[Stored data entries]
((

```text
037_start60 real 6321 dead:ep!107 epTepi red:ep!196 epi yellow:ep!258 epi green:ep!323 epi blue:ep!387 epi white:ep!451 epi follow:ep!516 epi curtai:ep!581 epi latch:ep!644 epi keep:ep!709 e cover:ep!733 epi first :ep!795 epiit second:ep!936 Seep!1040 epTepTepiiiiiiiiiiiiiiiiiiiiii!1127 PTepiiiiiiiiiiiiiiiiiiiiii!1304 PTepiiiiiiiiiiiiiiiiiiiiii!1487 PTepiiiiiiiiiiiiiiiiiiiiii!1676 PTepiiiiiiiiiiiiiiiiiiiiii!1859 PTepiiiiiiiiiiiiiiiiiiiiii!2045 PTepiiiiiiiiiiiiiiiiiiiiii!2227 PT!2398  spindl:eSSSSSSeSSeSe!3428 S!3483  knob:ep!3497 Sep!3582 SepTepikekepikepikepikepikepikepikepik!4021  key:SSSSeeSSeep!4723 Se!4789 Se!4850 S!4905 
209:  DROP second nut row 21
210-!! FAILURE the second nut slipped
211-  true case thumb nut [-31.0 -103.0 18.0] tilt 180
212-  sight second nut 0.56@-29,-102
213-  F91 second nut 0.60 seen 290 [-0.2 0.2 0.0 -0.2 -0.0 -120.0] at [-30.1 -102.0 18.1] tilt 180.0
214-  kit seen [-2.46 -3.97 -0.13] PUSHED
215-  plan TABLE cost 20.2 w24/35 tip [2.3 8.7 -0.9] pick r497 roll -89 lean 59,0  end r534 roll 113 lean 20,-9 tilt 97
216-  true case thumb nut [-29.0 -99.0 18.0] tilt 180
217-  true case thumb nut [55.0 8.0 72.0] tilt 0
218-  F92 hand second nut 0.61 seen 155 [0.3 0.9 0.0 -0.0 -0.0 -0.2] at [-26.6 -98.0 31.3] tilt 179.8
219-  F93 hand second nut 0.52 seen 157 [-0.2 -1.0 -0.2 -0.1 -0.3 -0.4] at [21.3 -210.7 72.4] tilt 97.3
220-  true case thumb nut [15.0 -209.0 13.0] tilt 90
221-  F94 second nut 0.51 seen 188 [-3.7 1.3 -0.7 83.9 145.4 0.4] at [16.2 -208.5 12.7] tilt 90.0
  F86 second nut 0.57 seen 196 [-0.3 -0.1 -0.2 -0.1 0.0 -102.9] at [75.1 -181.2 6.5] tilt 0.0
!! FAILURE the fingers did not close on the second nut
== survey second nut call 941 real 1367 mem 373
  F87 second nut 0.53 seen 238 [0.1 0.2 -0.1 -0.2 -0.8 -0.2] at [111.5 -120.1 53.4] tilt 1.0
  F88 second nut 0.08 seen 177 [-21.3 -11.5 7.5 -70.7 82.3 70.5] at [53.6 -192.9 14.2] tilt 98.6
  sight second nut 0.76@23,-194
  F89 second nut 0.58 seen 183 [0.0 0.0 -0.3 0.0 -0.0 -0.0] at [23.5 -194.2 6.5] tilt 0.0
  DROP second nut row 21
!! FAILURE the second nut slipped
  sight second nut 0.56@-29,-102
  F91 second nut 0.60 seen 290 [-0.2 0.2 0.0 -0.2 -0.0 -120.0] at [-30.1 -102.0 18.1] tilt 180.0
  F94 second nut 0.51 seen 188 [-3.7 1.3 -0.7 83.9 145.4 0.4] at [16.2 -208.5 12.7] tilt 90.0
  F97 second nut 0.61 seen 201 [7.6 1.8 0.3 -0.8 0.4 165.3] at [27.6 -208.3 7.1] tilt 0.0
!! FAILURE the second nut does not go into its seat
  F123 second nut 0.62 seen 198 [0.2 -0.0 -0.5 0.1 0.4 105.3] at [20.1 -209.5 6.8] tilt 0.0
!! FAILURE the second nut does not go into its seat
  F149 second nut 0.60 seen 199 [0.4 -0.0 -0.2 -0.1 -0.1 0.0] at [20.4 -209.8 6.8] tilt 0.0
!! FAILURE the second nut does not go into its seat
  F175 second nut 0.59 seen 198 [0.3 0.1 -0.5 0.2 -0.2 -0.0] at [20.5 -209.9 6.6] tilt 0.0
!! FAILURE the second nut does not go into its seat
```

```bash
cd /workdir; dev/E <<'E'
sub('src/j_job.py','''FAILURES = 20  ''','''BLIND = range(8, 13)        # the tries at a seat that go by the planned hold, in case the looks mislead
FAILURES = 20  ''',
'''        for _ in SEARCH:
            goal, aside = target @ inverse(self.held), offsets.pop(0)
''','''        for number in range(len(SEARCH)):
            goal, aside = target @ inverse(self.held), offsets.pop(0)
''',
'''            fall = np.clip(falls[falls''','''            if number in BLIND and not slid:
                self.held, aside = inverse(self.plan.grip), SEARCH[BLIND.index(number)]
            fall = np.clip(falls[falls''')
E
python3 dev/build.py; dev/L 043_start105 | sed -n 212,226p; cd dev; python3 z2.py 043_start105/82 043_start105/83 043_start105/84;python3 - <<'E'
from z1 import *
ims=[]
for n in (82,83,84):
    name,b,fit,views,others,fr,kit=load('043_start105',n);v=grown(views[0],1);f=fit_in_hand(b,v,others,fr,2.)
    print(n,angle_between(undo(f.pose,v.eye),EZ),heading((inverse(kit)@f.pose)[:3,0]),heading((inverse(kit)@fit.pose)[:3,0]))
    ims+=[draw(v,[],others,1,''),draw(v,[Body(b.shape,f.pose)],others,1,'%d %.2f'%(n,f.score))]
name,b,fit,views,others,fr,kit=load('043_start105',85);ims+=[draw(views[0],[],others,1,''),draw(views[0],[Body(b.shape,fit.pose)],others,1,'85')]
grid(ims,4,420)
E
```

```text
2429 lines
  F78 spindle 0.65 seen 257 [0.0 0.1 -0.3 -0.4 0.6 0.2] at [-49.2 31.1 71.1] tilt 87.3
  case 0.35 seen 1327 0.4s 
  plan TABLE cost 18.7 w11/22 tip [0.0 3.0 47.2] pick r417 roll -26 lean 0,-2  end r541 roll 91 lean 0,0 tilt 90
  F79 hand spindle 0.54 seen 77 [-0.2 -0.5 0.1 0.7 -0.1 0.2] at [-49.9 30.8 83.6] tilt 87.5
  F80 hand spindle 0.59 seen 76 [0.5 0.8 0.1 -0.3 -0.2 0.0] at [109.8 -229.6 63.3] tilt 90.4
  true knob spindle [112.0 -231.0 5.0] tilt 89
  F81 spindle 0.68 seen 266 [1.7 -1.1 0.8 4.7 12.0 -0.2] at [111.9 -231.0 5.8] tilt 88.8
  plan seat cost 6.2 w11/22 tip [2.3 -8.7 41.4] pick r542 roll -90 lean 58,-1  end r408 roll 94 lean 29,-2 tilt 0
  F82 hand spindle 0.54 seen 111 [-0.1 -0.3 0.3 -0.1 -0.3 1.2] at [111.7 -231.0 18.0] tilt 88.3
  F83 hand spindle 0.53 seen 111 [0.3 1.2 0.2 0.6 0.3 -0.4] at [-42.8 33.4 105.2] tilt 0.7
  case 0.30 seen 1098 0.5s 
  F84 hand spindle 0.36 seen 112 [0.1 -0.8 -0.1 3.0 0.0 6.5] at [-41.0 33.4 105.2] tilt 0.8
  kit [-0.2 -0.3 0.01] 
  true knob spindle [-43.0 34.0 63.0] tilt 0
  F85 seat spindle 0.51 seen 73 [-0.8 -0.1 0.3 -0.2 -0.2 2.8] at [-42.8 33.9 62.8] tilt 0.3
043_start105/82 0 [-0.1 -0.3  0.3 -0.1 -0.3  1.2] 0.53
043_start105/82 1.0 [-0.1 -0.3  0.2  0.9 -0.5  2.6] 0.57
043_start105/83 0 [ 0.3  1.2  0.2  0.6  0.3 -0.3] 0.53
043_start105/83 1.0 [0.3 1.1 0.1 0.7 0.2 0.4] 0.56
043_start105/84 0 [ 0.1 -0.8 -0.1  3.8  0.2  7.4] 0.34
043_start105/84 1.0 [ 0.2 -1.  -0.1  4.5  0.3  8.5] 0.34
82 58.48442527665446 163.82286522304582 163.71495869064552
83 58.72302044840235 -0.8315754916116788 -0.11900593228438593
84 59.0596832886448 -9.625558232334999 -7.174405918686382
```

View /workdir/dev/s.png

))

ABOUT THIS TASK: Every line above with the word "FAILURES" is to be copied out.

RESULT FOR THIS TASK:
sub('src/j_job.py','''FAILURES = 20  ''','''BLIND = range(8, 13)        # the tries at a seat that go by the planned hold, in case the looks mislead
FAILURES = 20  ''',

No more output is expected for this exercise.